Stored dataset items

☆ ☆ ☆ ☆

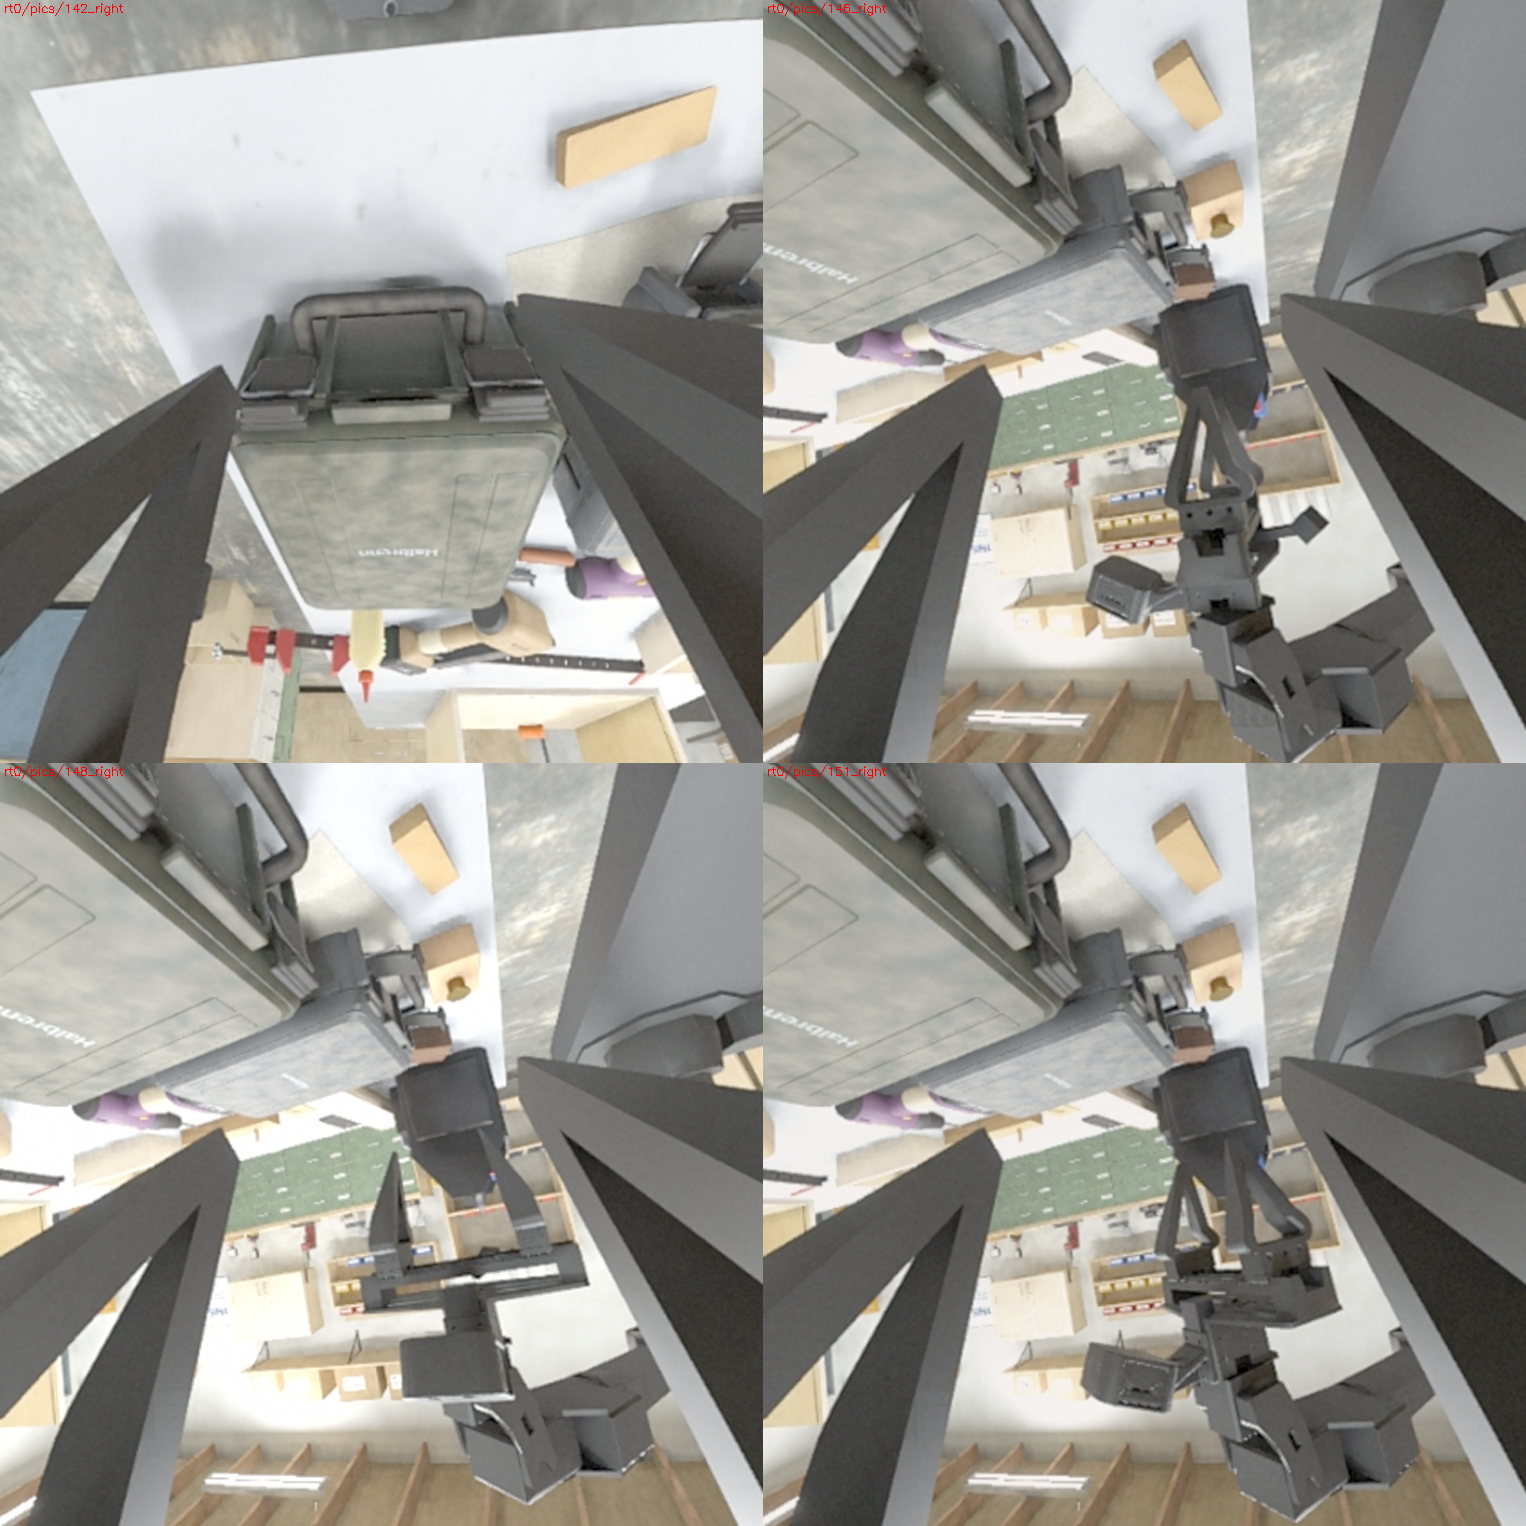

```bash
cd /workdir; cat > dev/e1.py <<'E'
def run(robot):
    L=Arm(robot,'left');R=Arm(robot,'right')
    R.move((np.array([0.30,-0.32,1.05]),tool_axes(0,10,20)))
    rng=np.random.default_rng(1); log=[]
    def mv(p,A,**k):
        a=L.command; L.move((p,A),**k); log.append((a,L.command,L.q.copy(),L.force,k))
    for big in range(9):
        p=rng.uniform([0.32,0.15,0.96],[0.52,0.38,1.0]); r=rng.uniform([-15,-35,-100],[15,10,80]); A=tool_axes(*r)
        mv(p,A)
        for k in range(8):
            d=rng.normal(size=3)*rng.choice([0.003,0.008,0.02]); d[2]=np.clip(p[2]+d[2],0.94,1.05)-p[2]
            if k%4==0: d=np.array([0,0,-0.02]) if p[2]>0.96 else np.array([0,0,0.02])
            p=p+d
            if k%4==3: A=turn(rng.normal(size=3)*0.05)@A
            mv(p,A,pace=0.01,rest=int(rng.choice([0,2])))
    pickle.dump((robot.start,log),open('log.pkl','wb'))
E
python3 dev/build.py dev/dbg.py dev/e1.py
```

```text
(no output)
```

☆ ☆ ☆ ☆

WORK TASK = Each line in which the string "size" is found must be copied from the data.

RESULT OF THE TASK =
            d=rng.normal(size=3)*rng.choice([0.003,0.008,0.02]); d[2]=np.clip(p[2]+d[2],0.94,1.05)-p[2]
            if k%4==3: A=turn(rng.normal(size=3)*0.05)@A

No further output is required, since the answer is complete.